Introduction: Infertility and recurrent pregnancy loss are serious health problems often associated with genetic abnormalities such as chromosomal rearrangements. Although conventional cytogenetics plays a crucial role in this kind of diagnostics, it fails to detect submicroscopic changes, especially in the pericentromeric regions of acrocentric chromosomes, which are potentially prone to rearrangement. To overcome this limitation, this study aimed to identify such subtle changes that can lead to reproductive disorders using fluorescence in situ hybridization (FISH) technique and newly developed fluorescence probes that specifically target these regions.

Methods: The study group consisted of 50 couples who, despite having unprotected sexual intercourse, had been unable to conceive for more than a year or had suffered two or more miscarriages and had been unable to carry a pregnancy to term. After exclusion of cytogenetically visible chromosomal alterations, patients were subjected to FISH analysis with three newly designed probe sets that stain the centromere and pericentromere regions of acrocentric chromosomes 13 and 21 (SET-I), 14 and 22 (SET-II), and 15 (SET-III).

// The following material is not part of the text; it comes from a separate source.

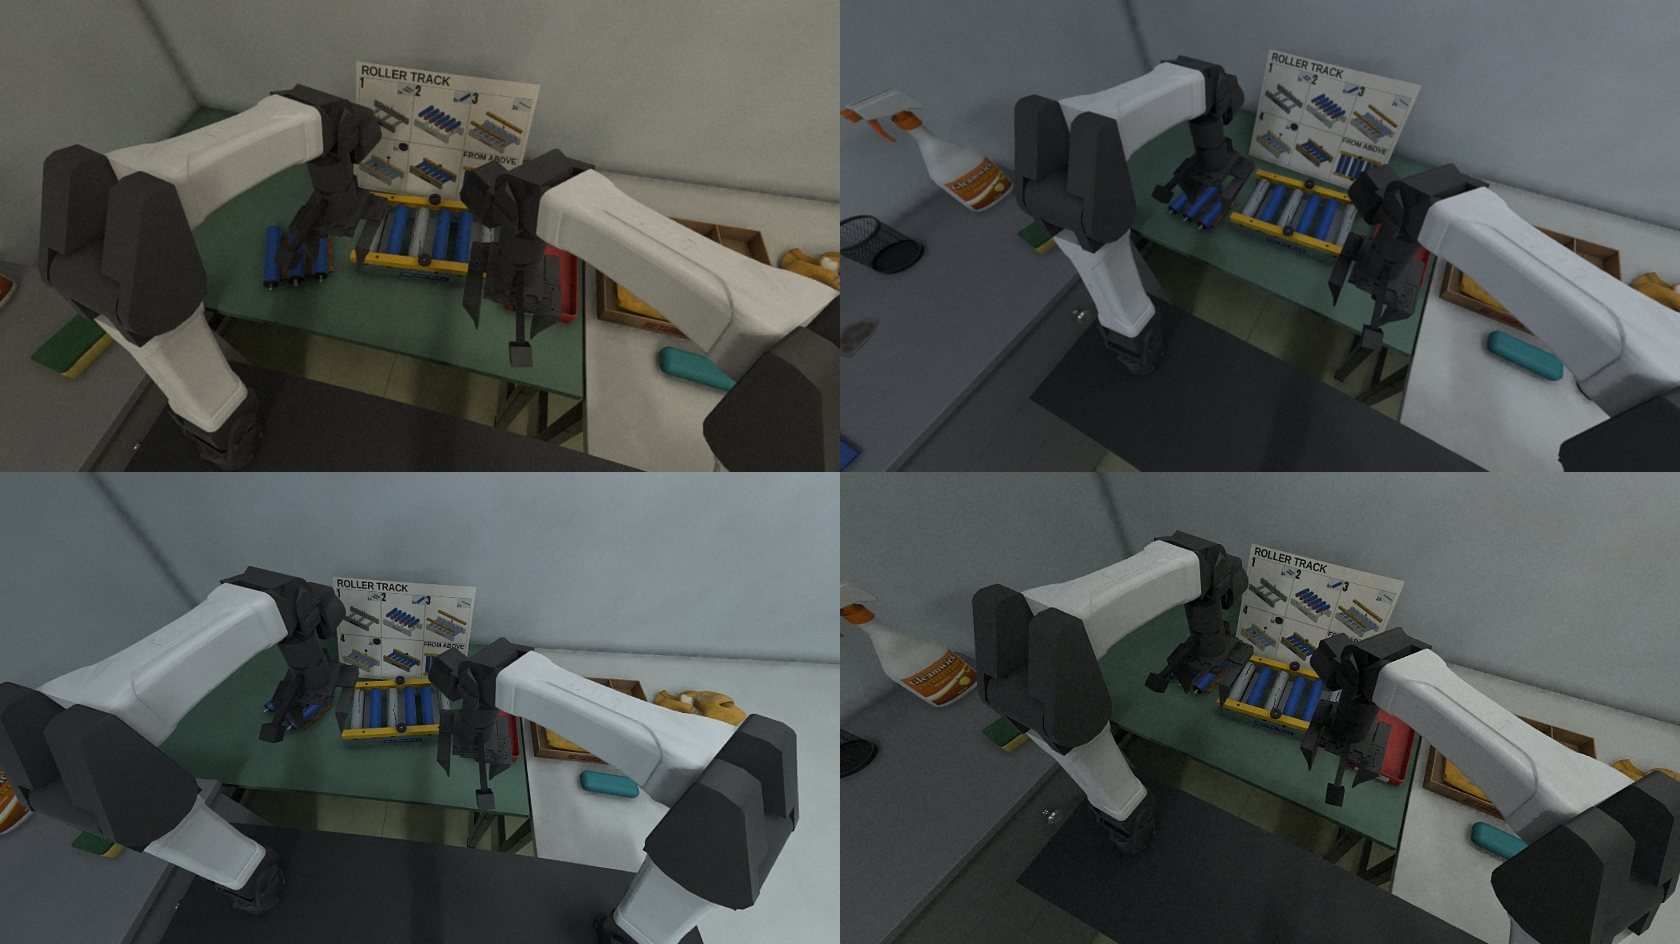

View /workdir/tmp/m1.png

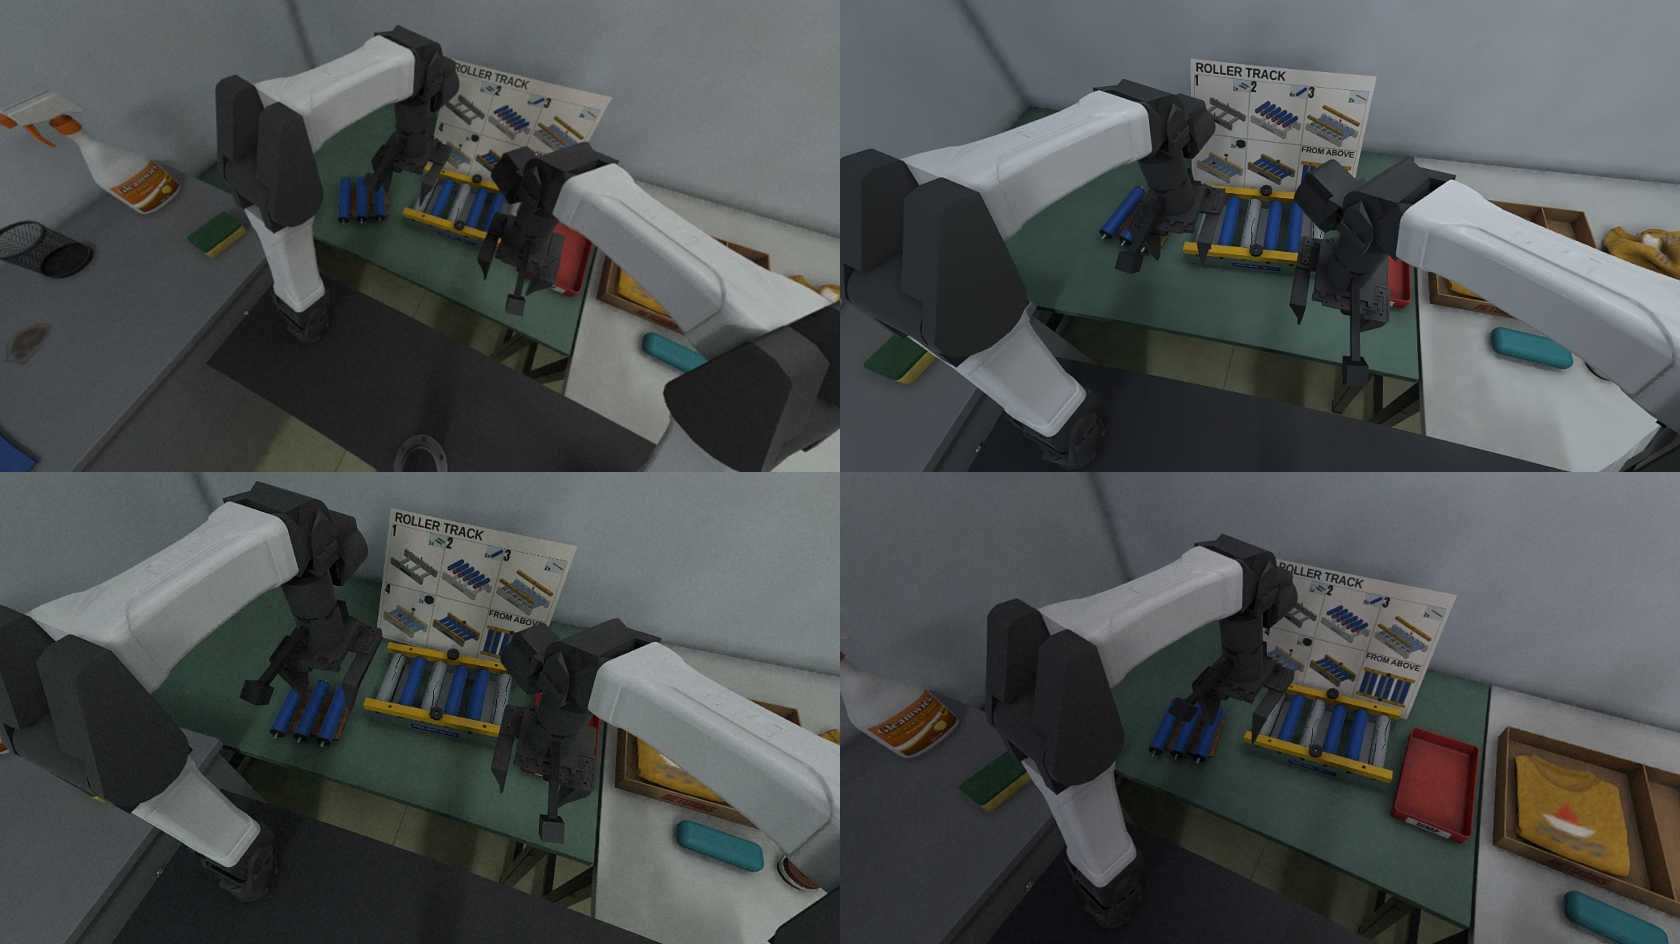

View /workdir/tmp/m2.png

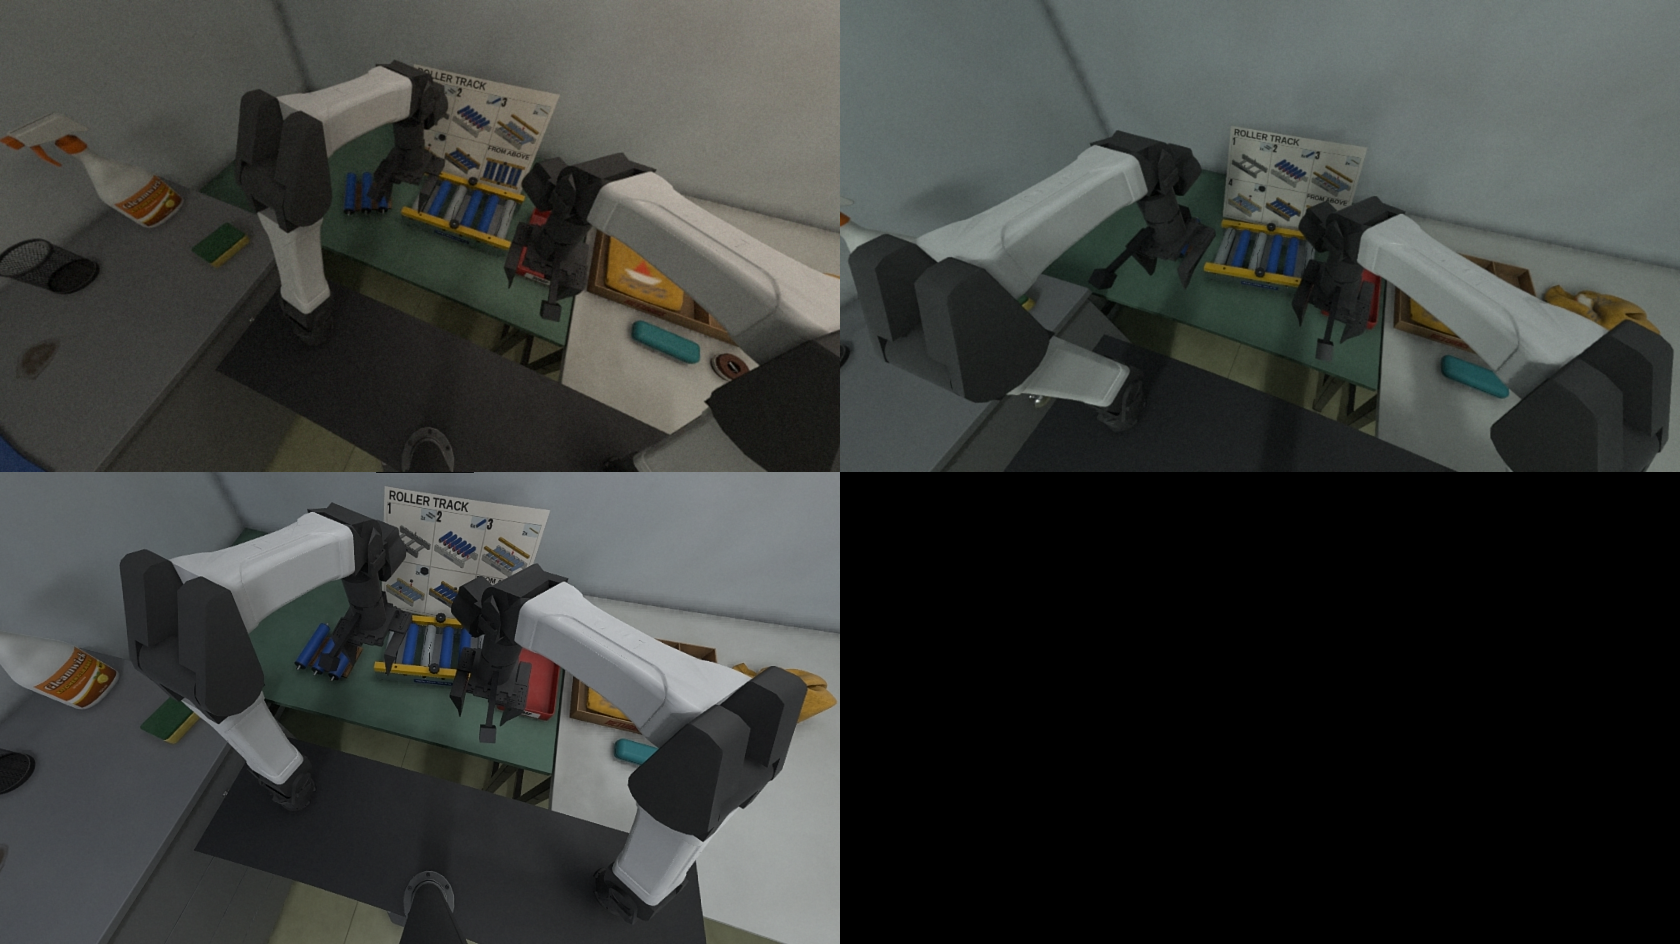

Results: FISH analysis of SET-II and SET-III probes revealed a cryptic reciprocal translocation between chromosomes 15 and 22 in a 33-year-old male. His female cousin was also found to be a carrier of the same translocation and had a dysmorphic child due to adjacent II missegregation.

Conclusion: Subtle chromosomal changes, such as reciprocal translocations in our patients, may be one of the underlying causes of unbalanced gametes in reproductive disorders. The use of three newly designed FISH probe sets may need to be considered to offer comprehensive prenatal and preimplantation genetic testing to couples with reproductive failure.